James Berry, CEO, explores effects of the cost of living crisis on the workforce and how employers can help.
The effects of the cost of living crisis continue to leave millions of UK households worried about their current and future financial situations. In fact, a report by the FCA found that just over 1 in 2 UK adults – the equivalent of 28.4 million people – were more anxious or stressed as a result of the economy.
This is little surprise when inflation continues at a high rate and mortgage interest rates are higher than they have been for a generation. Pressure is building for many, with the FCA report also finding that the number of adults who missed bills or credit card payments in three or more of the previous six months went up by 1.4 million: from 4.2 million (8%) in May 2022 to 5.6 million (11%) in January 2023.
Money worries don’t just affect people financially. These stresses can also have a huge effect on people’s physical and mental health - an issue that has been widely reported in British workplaces.
In this article, we will explore the current situation and what employers can do to improve the financial wellbeing of their employees.
Financial worries in the workplace
Research by Evelyn Partners, which surveyed 500 businesses, discovered that 30% of employers believed financial wellbeing amid the cost of living crisis was the biggest concern of their employees. Work/life balance (29%) and mental health (27%) were also considered major concerns for workers. As financial strain can lead to mental health issues like anxiety and depression, more and more businesses across the UK are witnessing employee absenteeism due to stress.

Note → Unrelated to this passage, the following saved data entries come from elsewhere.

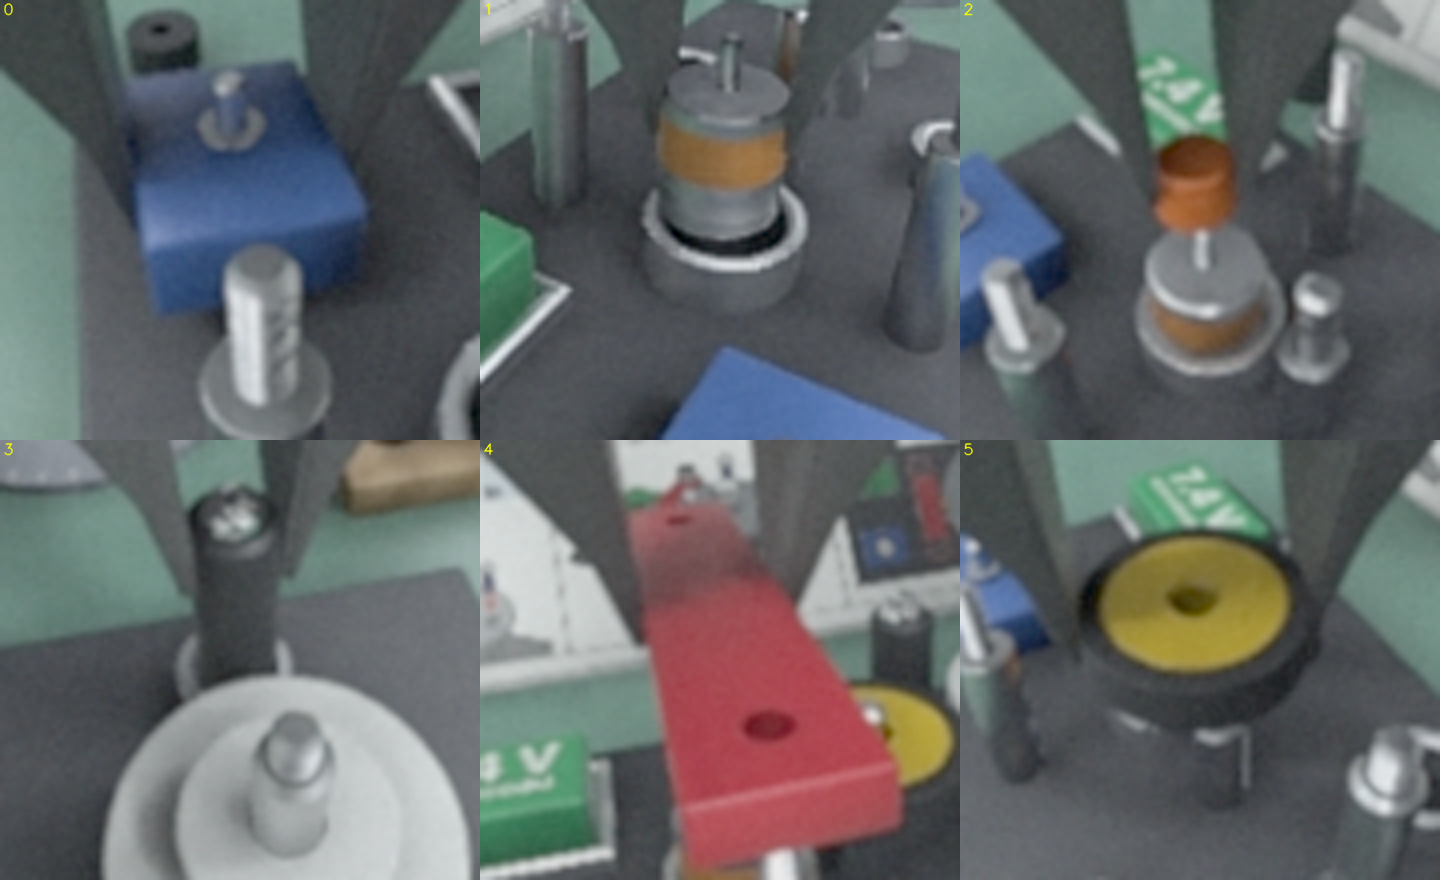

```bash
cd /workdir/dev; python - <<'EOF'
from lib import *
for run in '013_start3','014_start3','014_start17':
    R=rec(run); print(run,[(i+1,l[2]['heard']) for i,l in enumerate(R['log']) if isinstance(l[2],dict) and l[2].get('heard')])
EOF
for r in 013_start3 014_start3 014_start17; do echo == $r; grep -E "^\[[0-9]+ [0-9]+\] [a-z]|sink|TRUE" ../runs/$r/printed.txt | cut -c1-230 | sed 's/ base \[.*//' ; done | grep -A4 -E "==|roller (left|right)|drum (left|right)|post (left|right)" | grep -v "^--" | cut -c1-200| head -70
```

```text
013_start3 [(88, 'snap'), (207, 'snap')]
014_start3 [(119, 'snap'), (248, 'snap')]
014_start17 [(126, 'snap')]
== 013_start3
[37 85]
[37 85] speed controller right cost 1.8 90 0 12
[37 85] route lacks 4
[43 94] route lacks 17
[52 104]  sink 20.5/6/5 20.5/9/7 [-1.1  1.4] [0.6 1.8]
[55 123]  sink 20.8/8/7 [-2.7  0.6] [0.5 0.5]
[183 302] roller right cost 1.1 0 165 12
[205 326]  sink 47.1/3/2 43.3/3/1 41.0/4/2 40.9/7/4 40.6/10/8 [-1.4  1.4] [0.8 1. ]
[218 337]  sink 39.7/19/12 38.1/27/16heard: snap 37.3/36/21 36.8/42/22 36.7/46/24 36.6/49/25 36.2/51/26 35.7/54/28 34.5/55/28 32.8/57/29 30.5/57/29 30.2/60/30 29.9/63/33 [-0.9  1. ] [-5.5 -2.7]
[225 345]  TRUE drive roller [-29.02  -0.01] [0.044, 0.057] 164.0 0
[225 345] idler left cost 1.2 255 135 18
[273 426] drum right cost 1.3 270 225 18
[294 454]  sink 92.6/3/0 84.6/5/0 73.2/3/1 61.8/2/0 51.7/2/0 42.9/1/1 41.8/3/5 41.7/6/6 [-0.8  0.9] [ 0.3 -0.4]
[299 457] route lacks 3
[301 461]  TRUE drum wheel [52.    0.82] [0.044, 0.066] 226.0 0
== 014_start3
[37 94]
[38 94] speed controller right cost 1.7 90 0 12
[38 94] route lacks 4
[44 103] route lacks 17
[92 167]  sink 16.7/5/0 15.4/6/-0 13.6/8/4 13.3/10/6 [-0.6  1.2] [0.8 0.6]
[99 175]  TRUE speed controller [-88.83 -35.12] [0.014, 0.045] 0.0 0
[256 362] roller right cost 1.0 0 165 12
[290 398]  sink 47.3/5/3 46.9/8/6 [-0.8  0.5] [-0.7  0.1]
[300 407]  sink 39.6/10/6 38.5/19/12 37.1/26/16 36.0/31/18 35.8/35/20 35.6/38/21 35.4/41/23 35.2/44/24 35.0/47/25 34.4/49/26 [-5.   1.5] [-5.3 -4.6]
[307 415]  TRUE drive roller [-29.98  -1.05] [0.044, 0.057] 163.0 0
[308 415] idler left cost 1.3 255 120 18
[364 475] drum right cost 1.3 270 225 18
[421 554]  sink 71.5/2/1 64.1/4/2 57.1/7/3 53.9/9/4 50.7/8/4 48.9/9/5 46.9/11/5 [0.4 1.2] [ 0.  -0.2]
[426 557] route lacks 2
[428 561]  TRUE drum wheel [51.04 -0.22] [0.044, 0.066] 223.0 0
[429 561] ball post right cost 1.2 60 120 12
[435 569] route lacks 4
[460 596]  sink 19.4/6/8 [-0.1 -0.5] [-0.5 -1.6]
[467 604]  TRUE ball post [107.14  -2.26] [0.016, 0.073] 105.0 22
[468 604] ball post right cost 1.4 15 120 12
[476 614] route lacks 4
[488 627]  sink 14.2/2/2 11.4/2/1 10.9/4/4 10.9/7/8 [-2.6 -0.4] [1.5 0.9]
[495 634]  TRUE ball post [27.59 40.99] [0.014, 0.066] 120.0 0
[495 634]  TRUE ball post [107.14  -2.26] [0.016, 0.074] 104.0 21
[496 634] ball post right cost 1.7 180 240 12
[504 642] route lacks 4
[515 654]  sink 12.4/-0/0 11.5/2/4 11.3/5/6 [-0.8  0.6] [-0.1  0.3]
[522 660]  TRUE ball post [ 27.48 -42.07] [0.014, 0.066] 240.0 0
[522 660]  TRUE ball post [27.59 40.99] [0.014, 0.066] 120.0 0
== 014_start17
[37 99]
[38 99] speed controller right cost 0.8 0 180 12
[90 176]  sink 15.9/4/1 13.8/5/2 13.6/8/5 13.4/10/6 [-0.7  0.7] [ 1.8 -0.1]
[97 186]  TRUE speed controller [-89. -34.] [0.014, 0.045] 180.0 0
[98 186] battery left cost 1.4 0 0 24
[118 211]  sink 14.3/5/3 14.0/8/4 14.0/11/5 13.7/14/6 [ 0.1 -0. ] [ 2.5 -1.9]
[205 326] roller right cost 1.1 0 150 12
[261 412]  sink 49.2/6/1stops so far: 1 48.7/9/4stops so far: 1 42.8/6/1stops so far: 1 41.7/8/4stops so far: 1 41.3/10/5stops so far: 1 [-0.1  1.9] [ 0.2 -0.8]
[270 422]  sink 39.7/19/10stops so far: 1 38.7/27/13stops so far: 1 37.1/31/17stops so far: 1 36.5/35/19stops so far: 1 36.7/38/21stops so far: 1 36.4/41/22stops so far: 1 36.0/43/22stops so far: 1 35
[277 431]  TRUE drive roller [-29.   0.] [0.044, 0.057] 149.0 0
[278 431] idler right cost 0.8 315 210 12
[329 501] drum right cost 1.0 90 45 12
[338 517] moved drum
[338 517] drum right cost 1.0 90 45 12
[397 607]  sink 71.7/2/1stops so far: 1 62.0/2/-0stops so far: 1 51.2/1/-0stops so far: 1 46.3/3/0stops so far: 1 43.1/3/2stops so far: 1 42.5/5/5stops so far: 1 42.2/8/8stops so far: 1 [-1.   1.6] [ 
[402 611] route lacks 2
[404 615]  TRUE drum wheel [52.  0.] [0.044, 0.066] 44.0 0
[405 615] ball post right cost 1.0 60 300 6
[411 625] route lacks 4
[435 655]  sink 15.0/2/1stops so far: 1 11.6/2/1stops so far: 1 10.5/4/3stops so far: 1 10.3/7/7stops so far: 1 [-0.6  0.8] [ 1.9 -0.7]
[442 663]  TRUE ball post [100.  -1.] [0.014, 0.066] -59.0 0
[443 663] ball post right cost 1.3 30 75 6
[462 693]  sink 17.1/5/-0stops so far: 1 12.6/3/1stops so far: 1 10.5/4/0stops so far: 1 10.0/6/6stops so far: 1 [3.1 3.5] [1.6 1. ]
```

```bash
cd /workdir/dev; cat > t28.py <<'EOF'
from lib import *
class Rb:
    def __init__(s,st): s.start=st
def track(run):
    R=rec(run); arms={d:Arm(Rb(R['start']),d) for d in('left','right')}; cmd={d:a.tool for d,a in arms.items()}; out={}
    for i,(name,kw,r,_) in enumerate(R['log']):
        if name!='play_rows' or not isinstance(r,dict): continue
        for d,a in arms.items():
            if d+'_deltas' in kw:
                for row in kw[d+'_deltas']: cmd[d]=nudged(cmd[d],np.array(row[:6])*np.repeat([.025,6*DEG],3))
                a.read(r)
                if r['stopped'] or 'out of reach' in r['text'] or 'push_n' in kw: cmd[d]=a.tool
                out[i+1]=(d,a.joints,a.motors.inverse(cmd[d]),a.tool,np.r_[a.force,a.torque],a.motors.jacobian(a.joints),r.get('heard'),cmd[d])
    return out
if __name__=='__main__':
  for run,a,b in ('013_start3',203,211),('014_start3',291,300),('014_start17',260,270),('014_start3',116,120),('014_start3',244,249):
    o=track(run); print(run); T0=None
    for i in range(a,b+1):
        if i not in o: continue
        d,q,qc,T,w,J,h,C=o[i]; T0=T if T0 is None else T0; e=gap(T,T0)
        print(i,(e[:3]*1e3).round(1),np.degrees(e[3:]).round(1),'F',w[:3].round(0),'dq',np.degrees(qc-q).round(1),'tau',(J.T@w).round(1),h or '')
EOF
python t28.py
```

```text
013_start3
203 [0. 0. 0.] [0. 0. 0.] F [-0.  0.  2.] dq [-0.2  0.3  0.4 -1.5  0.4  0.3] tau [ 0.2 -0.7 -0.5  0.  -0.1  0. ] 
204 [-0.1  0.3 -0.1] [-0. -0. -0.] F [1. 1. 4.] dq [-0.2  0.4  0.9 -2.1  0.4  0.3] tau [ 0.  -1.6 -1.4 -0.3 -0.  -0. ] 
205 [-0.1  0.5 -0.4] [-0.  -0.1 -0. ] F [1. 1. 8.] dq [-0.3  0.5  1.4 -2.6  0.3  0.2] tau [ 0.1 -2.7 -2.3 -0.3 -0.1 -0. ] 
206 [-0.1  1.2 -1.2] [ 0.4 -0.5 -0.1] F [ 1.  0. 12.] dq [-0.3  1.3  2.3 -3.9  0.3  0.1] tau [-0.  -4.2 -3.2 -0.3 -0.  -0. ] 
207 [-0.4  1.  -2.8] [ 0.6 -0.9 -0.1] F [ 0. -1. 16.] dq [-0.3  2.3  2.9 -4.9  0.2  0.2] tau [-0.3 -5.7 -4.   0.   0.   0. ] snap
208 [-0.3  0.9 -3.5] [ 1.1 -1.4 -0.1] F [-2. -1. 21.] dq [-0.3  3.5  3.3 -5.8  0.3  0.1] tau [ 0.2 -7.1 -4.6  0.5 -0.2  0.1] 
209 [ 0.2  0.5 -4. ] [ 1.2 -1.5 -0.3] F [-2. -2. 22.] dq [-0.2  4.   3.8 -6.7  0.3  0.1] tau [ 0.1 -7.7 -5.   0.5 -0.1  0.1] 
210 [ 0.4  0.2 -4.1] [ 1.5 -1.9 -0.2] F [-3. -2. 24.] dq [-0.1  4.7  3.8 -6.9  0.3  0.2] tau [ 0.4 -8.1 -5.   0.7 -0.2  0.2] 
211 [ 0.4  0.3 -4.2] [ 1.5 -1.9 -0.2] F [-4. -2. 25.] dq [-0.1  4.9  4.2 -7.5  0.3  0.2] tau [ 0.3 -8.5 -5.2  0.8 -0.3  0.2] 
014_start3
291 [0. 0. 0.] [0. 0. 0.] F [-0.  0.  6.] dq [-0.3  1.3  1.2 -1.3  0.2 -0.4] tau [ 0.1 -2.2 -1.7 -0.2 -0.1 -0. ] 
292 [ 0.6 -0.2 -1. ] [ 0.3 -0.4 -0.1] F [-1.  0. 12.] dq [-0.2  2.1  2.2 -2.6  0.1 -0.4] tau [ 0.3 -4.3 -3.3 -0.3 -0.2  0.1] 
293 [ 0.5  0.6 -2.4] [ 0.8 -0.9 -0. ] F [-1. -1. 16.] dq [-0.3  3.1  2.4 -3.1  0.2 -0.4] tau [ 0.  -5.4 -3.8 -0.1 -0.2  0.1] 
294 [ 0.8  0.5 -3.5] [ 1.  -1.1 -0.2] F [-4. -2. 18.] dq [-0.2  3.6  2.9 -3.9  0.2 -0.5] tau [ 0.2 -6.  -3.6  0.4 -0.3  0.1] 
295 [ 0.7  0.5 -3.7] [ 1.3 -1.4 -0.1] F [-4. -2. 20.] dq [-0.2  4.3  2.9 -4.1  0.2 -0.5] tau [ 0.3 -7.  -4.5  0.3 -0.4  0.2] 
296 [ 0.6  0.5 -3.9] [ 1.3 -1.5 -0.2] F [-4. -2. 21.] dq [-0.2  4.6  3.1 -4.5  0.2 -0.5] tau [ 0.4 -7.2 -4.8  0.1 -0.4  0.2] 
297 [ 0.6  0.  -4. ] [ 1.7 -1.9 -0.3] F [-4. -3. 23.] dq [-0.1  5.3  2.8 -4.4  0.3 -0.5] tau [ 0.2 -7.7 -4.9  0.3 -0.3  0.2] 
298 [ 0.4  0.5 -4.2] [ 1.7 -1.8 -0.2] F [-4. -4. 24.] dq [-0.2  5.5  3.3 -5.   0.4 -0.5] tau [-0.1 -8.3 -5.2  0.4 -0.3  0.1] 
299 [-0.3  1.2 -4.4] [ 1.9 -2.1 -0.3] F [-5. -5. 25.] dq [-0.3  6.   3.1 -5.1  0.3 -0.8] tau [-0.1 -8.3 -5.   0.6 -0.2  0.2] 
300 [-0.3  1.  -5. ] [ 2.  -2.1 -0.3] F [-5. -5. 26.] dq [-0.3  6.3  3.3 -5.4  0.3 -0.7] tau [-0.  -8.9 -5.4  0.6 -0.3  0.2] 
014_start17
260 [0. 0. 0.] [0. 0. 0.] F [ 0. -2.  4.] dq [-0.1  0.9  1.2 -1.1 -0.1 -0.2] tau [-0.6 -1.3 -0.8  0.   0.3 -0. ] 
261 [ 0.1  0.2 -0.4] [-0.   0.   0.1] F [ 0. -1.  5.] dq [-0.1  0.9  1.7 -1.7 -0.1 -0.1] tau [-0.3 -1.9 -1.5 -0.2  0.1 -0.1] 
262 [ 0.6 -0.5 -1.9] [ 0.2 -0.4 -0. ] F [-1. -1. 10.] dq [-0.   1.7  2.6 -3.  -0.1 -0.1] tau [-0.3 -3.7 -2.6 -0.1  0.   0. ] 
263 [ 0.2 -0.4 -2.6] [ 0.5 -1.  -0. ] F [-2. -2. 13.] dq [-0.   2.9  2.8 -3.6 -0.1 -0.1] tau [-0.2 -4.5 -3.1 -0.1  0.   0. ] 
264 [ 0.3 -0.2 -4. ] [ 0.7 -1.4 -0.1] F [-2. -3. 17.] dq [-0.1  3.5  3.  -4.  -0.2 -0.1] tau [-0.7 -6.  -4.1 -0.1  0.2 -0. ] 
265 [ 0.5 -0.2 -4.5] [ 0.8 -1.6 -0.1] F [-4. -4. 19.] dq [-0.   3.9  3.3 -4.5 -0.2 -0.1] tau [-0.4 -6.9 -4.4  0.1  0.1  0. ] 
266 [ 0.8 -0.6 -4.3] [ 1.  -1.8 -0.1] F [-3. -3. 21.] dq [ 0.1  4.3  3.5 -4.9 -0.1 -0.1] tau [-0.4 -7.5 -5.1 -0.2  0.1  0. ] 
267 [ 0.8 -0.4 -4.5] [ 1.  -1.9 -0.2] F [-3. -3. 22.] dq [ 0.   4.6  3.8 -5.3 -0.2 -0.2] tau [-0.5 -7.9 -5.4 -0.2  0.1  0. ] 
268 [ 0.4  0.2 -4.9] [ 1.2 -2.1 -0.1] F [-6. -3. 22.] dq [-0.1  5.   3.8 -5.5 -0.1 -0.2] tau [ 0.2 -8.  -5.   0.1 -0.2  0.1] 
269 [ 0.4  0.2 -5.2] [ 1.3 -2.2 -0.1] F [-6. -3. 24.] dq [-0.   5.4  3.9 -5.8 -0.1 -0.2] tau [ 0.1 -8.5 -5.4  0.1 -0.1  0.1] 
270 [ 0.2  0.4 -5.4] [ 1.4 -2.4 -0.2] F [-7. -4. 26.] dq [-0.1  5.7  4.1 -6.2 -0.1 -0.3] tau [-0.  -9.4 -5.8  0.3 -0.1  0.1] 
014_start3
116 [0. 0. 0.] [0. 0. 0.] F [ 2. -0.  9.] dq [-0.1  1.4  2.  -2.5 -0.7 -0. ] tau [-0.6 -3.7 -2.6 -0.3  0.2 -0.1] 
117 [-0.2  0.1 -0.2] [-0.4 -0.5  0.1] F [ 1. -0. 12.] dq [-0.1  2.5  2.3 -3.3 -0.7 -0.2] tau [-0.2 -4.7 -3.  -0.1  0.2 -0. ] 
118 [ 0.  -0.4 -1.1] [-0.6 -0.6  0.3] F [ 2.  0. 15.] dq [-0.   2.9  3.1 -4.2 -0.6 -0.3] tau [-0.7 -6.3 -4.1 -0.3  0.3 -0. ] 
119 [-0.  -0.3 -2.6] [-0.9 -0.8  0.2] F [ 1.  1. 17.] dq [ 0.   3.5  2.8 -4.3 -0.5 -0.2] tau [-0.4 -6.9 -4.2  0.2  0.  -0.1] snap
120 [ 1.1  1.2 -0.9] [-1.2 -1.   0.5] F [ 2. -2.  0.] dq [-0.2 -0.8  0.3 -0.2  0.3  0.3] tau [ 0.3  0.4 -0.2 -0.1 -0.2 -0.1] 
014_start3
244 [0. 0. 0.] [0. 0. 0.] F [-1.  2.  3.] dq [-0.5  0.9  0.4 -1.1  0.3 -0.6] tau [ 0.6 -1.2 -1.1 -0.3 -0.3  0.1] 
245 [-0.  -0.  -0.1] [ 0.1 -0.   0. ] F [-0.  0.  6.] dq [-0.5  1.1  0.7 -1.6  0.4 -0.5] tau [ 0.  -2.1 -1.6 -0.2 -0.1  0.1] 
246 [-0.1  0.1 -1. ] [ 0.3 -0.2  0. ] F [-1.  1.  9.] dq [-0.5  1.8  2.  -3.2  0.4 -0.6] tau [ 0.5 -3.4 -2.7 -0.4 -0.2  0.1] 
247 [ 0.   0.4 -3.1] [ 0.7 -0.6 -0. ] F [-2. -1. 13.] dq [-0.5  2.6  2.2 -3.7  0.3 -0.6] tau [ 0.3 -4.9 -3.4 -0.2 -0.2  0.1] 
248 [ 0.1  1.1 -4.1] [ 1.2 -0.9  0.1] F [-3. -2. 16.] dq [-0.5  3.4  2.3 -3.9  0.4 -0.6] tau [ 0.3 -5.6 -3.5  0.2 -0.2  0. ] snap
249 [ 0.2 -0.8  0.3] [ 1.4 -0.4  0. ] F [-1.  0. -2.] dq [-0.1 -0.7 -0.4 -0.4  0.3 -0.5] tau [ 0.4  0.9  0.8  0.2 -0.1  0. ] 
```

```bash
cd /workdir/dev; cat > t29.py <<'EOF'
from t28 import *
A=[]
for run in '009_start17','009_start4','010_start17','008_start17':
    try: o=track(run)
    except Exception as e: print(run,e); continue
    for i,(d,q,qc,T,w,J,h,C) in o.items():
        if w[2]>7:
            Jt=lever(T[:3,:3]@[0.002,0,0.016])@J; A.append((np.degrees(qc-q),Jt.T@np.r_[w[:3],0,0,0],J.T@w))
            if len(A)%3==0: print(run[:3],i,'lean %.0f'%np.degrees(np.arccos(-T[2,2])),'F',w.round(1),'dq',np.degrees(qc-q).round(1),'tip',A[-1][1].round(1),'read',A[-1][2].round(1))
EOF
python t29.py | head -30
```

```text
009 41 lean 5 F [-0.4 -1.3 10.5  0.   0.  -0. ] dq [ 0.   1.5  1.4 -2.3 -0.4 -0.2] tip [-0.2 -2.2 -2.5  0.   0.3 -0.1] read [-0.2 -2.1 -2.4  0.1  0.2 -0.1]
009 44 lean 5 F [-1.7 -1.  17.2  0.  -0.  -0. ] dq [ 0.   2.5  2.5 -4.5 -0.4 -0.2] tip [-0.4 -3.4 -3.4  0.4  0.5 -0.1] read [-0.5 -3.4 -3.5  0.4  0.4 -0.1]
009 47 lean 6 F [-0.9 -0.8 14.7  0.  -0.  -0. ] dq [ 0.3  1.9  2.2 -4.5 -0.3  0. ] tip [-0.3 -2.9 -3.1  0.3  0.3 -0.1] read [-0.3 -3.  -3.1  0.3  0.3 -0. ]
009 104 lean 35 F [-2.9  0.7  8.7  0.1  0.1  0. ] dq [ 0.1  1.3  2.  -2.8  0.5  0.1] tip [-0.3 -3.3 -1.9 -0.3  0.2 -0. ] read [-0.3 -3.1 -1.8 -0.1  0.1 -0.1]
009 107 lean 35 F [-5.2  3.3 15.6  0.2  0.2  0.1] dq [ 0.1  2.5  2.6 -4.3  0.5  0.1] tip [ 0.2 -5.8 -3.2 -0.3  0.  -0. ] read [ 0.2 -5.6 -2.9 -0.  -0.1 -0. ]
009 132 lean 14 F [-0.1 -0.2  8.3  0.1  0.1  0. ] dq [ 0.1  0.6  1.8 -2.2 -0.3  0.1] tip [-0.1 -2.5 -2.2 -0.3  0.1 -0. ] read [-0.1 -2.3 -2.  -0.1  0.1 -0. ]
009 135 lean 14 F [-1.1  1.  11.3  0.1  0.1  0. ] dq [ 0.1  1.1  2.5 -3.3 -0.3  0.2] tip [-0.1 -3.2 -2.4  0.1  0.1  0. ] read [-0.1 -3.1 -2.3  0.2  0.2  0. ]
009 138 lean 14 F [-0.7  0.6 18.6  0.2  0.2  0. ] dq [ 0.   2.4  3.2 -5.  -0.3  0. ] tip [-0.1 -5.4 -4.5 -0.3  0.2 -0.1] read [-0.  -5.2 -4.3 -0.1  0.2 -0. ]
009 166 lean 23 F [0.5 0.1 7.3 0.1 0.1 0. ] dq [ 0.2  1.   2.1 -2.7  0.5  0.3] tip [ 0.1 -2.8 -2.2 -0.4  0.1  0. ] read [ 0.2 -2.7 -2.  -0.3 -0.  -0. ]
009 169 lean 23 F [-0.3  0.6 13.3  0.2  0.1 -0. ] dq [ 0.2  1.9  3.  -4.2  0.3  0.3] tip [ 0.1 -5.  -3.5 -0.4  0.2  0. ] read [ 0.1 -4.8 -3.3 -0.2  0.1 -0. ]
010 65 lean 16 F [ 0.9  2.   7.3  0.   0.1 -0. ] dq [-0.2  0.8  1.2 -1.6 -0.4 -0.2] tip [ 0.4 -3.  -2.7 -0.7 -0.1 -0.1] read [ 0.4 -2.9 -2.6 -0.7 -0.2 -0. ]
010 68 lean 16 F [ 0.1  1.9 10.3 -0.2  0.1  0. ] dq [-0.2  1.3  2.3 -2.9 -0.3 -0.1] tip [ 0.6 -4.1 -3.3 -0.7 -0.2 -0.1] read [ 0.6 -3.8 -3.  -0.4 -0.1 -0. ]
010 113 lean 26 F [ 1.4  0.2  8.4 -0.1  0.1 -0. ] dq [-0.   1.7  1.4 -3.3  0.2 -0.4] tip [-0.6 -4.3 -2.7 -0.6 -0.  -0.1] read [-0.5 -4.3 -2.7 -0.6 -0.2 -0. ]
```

And with 72% of UK workers having been forced to change their lifestyles due to the rising cost of living, businesses should not be surprised by this impact – though they should be concerned. The mental wellbeing of workers is not just a personal issue, but something that will affect businesses if they do not support their employees through these struggles.
A workplace where employees can access affordable solutions easily, and an environment where they feel supported by their employers, can help to reduce stress levels outside of the home.
How can employers help?
Though 68% of UK workers hide their financially-driven mental health concerns from their employers, there are still ways that businesses can be proactive in supporting their workforce during this time. Ultimately, it is not necessarily for workers to speak publicly about their private financial concerns. Instead, employers would be wise to assume that almost all employees are feeling the effects of the cost of living crisis and to put in place measures across the whole workforce that can help to support their employees.
A survey of 1,333 UK workers found that most employers have failed to support those with lower incomes during the cost of living crisis. And as a result, 44% of employees would leave their current jobs to work for an employer that provides better financial wellbeing support. So it is in the interest of businesses to step up and help their workers to improve workplace satisfaction.
And with 40% of offices having introduced cost of living support, it shows that the tide is already beginning to turn, leaving those employers who haven’t yet introduced a full package of support potentially at risk of increased staff turnover.
Employers can adopt policies such as wellness programmes, education on budgeting and offering a payroll advance to ease the burden for employees. This can even extend to increasing salaries in line with inflation and providing payroll-linked savings and loan schemes to make savings and repayments simpler.
What we're doing to support workers
Here at Great Western Credit Union, our Money@Work scheme helps to support 42,000 people across 38 organisations to access ethical savings and affordable loans directly through their payroll. Through national research as well as feedback from our members, we know that payroll-linked lending or saving makes a big impact on an individual’s financial resilience and wellbeing – which is never more needed in these difficult times.
The scheme also provides resources and information to help staff to develop other good money habits, helping them to avoid cycles of debt. Because of our regional focus, cooperative structure and not-for-profit, ethical values, these activities also help people and businesses in the region to survive and thrive amidst a very tough economic climate.
Our Money@Work scheme is also a major focus of our current Bond Offer raise, which aims to help make purpose-driven finance more accessible across the UK. With just under a month left, we’re looking at reaching closer to our overall stretch target of £2m, inclusive of continued Fair4All Finance pound-for-pound match funding.